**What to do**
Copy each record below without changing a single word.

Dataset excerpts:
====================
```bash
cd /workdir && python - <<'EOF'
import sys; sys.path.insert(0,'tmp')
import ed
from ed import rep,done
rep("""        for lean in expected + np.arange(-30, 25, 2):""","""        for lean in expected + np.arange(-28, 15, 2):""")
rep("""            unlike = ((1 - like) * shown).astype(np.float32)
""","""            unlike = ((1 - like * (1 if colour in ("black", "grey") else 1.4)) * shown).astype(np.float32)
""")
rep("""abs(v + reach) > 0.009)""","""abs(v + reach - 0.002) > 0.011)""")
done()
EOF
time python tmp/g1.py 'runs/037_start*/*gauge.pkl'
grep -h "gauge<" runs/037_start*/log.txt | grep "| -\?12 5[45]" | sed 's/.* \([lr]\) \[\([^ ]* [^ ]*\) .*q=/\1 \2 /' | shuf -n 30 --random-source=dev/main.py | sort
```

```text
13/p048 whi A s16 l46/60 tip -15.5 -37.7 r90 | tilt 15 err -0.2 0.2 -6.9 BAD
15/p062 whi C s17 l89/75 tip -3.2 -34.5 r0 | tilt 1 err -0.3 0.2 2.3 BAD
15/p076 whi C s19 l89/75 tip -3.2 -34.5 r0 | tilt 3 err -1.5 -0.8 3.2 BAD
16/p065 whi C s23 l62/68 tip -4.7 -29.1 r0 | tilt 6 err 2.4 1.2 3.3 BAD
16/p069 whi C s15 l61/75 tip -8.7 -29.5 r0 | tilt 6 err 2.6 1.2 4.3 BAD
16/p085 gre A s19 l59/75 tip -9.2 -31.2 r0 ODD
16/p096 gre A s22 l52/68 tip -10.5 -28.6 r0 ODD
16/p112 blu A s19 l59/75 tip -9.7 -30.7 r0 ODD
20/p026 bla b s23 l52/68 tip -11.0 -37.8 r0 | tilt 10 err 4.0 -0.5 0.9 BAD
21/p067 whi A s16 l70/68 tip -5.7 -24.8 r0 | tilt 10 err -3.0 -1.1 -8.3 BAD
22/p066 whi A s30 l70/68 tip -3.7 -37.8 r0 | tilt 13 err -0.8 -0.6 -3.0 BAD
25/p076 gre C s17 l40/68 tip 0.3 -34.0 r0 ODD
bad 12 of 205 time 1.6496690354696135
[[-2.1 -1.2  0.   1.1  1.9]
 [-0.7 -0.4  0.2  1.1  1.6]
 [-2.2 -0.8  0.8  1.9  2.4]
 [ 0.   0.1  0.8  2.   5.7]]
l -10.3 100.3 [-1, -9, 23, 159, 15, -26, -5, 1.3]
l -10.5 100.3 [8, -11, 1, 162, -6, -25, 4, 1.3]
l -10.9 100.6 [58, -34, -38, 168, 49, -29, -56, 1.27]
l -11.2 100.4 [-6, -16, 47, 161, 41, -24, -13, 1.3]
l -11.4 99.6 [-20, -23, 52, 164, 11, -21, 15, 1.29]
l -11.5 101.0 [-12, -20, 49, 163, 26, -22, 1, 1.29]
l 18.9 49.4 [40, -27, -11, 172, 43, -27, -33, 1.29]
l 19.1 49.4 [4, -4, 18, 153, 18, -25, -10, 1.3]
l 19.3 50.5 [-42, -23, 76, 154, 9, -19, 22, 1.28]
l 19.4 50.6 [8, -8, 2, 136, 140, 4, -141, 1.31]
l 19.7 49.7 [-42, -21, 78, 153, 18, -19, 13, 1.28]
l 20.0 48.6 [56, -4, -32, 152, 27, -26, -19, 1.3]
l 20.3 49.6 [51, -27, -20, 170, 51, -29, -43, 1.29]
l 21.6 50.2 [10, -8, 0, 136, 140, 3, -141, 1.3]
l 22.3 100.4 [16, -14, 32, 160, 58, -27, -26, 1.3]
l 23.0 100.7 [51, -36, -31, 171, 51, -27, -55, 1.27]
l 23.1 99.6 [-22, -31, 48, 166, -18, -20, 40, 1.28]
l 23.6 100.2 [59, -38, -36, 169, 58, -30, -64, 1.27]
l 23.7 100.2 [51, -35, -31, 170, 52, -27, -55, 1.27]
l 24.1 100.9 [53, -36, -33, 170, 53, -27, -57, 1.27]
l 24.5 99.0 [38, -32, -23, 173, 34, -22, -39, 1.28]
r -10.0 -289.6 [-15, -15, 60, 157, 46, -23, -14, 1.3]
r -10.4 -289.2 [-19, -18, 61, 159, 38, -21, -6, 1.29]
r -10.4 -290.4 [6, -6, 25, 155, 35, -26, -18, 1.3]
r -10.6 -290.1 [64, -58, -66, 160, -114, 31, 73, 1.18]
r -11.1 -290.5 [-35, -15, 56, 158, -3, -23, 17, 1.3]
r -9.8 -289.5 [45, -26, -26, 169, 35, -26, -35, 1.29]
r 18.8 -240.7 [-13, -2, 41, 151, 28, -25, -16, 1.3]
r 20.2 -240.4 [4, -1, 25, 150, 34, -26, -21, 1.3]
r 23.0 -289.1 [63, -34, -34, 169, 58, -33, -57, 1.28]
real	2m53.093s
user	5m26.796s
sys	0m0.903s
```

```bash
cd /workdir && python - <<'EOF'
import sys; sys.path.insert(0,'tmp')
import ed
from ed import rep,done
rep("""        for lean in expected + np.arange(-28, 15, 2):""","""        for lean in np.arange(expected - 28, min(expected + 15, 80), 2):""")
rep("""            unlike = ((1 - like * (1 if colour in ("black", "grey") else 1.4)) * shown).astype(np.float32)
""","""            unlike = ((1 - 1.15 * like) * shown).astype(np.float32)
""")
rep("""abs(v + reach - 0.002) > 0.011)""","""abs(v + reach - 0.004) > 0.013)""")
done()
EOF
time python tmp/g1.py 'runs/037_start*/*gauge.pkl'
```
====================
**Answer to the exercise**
```bash
cd /workdir && python - <<'EOF'
import sys; sys.path.insert(0,'tmp')
import ed
from ed import rep,done
rep("""        for lean in expected + np.arange(-30, 25, 2):""","""        for lean in expected + np.arange(-28, 15, 2):""")
rep("""            unlike = ((1 - like) * shown).astype(np.float32)
""","""            unlike = ((1 - like * (1 if colour in ("black", "grey") else 1.4)) * shown).astype(np.float32)
""")
rep("""abs(v + reach) > 0.009)""","""abs(v + reach - 0.002) > 0.011)""")
done()
EOF
time python tmp/g1.py 'runs/037_start*/*gauge.pkl'
grep -h "gauge<" runs/037_start*/log.txt | grep "| -\?12 5[45]" | sed 's/.* \([lr]\) \[\([^ ]* [^ ]*\) .*q=/\1 \2 /' | shuf -n 30 --random-source=dev/main.py | sort
```

```text
13/p048 whi A s16 l46/60 tip -15.5 -37.7 r90 | tilt 15 err -0.2 0.2 -6.9 BAD
15/p062 whi C s17 l89/75 tip -3.2 -34.5 r0 | tilt 1 err -0.3 0.2 2.3 BAD
15/p076 whi C s19 l89/75 tip -3.2 -34.5 r0 | tilt 3 err -1.5 -0.8 3.2 BAD
16/p065 whi C s23 l62/68 tip -4.7 -29.1 r0 | tilt 6 err 2.4 1.2 3.3 BAD
16/p069 whi C s15 l61/75 tip -8.7 -29.5 r0 | tilt 6 err 2.6 1.2 4.3 BAD
16/p085 gre A s19 l59/75 tip -9.2 -31.2 r0 ODD
16/p096 gre A s22 l52/68 tip -10.5 -28.6 r0 ODD
16/p112 blu A s19 l59/75 tip -9.7 -30.7 r0 ODD
20/p026 bla b s23 l52/68 tip -11.0 -37.8 r0 | tilt 10 err 4.0 -0.5 0.9 BAD
21/p067 whi A s16 l70/68 tip -5.7 -24.8 r0 | tilt 10 err -3.0 -1.1 -8.3 BAD
22/p066 whi A s30 l70/68 tip -3.7 -37.8 r0 | tilt 13 err -0.8 -0.6 -3.0 BAD
25/p076 gre C s17 l40/68 tip 0.3 -34.0 r0 ODD
bad 12 of 205 time 1.6496690354696135
[[-2.1 -1.2  0.   1.1  1.9]
 [-0.7 -0.4  0.2  1.1  1.6]
 [-2.2 -0.8  0.8  1.9  2.4]
 [ 0.   0.1  0.8  2.   5.7]]
l -10.3 100.3 [-1, -9, 23, 159, 15, -26, -5, 1.3]
l -10.5 100.3 [8, -11, 1, 162, -6, -25, 4, 1.3]
l -10.9 100.6 [58, -34, -38, 168, 49, -29, -56, 1.27]
l -11.2 100.4 [-6, -16, 47, 161, 41, -24, -13, 1.3]
l -11.4 99.6 [-20, -23, 52, 164, 11, -21, 15, 1.29]
l -11.5 101.0 [-12, -20, 49, 163, 26, -22, 1, 1.29]
l 18.9 49.4 [40, -27, -11, 172, 43, -27, -33, 1.29]
l 19.1 49.4 [4, -4, 18, 153, 18, -25, -10, 1.3]
l 19.3 50.5 [-42, -23, 76, 154, 9, -19, 22, 1.28]
l 19.4 50.6 [8, -8, 2, 136, 140, 4, -141, 1.31]
l 19.7 49.7 [-42, -21, 78, 153, 18, -19, 13, 1.28]
l 20.0 48.6 [56, -4, -32, 152, 27, -26, -19, 1.3]
l 20.3 49.6 [51, -27, -20, 170, 51, -29, -43, 1.29]
l 21.6 50.2 [10, -8, 0, 136, 140, 3, -141, 1.3]
l 22.3 100.4 [16, -14, 32, 160, 58, -27, -26, 1.3]
l 23.0 100.7 [51, -36, -31, 171, 51, -27, -55, 1.27]
l 23.1 99.6 [-22, -31, 48, 166, -18, -20, 40, 1.28]
l 23.6 100.2 [59, -38, -36, 169, 58, -30, -64, 1.27]
l 23.7 100.2 [51, -35, -31, 170, 52, -27, -55, 1.27]
l 24.1 100.9 [53, -36, -33, 170, 53, -27, -57, 1.27]
l 24.5 99.0 [38, -32, -23, 173, 34, -22, -39, 1.28]
r -10.0 -289.6 [-15, -15, 60, 157, 46, -23, -14, 1.3]
r -10.4 -289.2 [-19, -18, 61, 159, 38, -21, -6, 1.29]
r -10.4 -290.4 [6, -6, 25, 155, 35, -26, -18, 1.3]
r -10.6 -290.1 [64, -58, -66, 160, -114, 31, 73, 1.18]
r -11.1 -290.5 [-35, -15, 56, 158, -3, -23, 17, 1.3]
r -9.8 -289.5 [45, -26, -26, 169, 35, -26, -35, 1.29]
r 18.8 -240.7 [-13, -2, 41, 151, 28, -25, -16, 1.3]
r 20.2 -240.4 [4, -1, 25, 150, 34, -26, -21, 1.3]
r 23.0 -289.1 [63, -34, -34, 169, 58, -33, -57, 1.28]
real	2m53.093s
user	5m26.796s
sys	0m0.903s
```

```bash
cd /workdir && python - <<'EOF'
import sys; sys.path.insert(0,'tmp')
import ed
from ed import rep,done
rep("""        for lean in expected + np.arange(-28, 15, 2):""","""        for lean in np.arange(expected - 28, min(expected + 15, 80), 2):""")
rep("""            unlike = ((1 - like * (1 if colour in ("black", "grey") else 1.4)) * shown).astype(np.float32)
""","""            unlike = ((1 - 1.15 * like) * shown).astype(np.float32)
""")
rep("""abs(v + reach - 0.002) > 0.011)""","""abs(v + reach - 0.004) > 0.013)""")
done()
EOF
time python tmp/g1.py 'runs/037_start*/*gauge.pkl'
```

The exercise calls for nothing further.